Convoquer le monde en vue de rétablir l’économie de l’Europe était une entreprise périlleuse. Les journaux de l’époque évoquaient même la tour de Babel. Tant de querelles n’étaient pas éteintes ! Tant d’intérêts se heurtaient ! Et l’Amérique se récusait.

L’ouverture de la Conférence eut lieu au Palazzo San Giorgio le 10 avril 1922, à deux heures trente, sous la présidence de Luigi Facta.

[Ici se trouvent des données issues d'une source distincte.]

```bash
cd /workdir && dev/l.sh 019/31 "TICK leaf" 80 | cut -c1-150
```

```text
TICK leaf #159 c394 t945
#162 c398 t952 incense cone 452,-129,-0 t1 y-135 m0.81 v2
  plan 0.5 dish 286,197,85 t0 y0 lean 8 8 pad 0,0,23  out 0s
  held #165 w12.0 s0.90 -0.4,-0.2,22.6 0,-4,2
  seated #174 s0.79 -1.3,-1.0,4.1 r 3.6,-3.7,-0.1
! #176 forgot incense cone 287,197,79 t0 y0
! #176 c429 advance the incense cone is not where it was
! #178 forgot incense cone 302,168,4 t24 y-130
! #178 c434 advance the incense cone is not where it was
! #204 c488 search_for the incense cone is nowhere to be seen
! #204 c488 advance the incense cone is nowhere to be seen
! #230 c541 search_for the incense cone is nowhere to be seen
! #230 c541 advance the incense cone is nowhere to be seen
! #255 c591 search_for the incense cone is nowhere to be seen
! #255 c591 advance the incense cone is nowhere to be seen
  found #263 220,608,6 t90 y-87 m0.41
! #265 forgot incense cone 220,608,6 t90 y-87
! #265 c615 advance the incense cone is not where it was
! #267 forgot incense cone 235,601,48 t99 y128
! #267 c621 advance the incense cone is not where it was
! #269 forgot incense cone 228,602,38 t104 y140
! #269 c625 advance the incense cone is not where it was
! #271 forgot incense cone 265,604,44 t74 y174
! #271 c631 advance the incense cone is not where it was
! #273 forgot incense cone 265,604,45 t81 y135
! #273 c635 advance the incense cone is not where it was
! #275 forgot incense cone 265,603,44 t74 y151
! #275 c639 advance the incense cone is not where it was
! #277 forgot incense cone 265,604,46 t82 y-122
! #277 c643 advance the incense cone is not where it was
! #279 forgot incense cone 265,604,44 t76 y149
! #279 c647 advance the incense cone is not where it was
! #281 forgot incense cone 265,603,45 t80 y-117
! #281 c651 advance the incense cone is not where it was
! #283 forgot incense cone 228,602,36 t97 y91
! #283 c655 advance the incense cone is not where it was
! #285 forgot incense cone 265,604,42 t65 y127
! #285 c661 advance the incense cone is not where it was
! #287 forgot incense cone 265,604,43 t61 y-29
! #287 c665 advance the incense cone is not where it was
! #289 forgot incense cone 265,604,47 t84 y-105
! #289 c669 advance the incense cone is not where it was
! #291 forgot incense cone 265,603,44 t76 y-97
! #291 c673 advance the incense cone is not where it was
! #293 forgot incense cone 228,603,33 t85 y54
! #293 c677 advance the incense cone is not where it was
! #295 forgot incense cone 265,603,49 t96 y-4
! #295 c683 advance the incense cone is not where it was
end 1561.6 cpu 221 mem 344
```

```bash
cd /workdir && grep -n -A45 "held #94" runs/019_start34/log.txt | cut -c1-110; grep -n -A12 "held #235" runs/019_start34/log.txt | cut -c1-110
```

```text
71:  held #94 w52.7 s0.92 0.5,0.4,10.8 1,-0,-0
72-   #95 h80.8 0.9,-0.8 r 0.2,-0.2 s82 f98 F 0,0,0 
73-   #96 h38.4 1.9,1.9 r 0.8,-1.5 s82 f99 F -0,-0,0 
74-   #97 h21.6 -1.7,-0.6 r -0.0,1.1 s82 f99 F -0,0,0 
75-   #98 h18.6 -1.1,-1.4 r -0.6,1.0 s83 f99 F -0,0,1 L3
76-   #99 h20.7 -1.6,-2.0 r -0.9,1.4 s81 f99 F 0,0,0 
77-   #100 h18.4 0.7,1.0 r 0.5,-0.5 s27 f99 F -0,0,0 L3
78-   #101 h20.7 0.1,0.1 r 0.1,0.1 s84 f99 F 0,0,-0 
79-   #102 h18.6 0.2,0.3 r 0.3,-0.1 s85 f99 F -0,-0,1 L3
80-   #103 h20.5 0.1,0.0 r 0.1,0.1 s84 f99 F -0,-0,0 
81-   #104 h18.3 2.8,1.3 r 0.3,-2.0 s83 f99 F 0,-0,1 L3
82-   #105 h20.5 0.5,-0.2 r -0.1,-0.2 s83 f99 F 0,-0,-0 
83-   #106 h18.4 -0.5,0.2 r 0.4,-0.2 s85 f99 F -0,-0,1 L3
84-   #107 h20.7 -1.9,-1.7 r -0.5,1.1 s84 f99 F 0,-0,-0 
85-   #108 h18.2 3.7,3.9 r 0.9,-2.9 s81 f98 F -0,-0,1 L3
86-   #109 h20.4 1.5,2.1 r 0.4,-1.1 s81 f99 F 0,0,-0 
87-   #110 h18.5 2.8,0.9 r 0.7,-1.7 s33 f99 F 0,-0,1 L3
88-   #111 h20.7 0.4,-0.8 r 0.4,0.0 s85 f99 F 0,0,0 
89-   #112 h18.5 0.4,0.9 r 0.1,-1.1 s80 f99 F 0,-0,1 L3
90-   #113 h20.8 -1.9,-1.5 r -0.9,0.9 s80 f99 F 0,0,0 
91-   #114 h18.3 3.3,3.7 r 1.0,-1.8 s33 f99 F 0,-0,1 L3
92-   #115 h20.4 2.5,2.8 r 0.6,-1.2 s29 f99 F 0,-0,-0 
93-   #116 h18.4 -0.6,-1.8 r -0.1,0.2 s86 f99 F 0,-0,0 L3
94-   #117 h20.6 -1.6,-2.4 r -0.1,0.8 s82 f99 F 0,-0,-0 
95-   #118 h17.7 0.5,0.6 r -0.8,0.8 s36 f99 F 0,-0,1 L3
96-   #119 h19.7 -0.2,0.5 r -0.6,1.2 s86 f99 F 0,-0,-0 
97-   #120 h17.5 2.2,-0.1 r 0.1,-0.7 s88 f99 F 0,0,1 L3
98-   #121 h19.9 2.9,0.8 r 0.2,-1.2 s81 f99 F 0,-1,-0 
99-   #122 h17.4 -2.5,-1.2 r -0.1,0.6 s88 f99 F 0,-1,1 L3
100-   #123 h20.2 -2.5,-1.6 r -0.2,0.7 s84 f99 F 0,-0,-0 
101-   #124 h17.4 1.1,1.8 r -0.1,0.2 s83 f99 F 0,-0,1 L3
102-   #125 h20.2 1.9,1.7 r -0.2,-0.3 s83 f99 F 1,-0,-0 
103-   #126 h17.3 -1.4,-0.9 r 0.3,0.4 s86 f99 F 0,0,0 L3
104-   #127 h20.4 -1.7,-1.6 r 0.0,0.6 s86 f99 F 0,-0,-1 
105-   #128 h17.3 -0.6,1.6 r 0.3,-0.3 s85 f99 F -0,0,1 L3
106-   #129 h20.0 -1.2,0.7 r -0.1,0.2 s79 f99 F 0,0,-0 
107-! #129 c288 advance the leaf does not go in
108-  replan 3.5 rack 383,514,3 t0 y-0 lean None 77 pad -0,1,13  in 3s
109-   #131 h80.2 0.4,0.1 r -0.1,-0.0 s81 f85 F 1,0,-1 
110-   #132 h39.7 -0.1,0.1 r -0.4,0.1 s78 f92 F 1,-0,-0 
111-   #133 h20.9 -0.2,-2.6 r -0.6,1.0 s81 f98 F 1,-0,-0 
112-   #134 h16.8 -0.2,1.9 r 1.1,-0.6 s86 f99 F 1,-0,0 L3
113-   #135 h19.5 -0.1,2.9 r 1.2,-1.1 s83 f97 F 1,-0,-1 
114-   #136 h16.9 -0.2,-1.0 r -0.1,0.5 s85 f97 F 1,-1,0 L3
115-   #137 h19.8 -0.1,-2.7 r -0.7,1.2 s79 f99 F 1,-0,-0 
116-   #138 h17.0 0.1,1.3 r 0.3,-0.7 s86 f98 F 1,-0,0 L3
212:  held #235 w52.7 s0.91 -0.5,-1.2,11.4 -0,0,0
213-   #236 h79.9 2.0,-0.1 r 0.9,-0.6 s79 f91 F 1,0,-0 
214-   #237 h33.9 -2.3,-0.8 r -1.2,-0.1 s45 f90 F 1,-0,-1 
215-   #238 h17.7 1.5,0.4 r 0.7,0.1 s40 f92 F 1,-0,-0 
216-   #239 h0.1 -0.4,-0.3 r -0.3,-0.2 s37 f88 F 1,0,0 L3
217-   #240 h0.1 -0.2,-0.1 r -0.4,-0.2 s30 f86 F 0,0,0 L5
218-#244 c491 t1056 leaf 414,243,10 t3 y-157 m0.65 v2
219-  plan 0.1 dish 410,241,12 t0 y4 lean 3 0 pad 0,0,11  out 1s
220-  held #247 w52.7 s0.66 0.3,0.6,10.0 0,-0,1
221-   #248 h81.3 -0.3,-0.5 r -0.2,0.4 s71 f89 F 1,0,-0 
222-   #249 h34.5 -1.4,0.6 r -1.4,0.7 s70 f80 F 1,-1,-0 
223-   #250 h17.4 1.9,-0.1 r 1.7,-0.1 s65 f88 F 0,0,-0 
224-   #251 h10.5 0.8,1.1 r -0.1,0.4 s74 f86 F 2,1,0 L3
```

J’observe avec curiosité le brouhaha qui précède cette grande première internationale, la plus considérable depuis la guerre. Il y a foule : toutes les délégations, les experts, les invités. Les Russes, venus en nombre, retiennent les regards. On s’apprête à un flot d’éloquence, tout en repérant les figures les plus connues, les chefs d’attaque de cet orchestre de la paix qui prend place et va préluder.

Tour à tour l’Italie, l’Angleterre, la France, la Belgique, l’Allemagne, la Russie, puis le Japon, font entendre leur voix. Pendant que parle le représentant nippon, une dame s’extasie : « Comme c’est doux, le japonais ! » Or le délégué du Soleil levant s’évertue à parler français.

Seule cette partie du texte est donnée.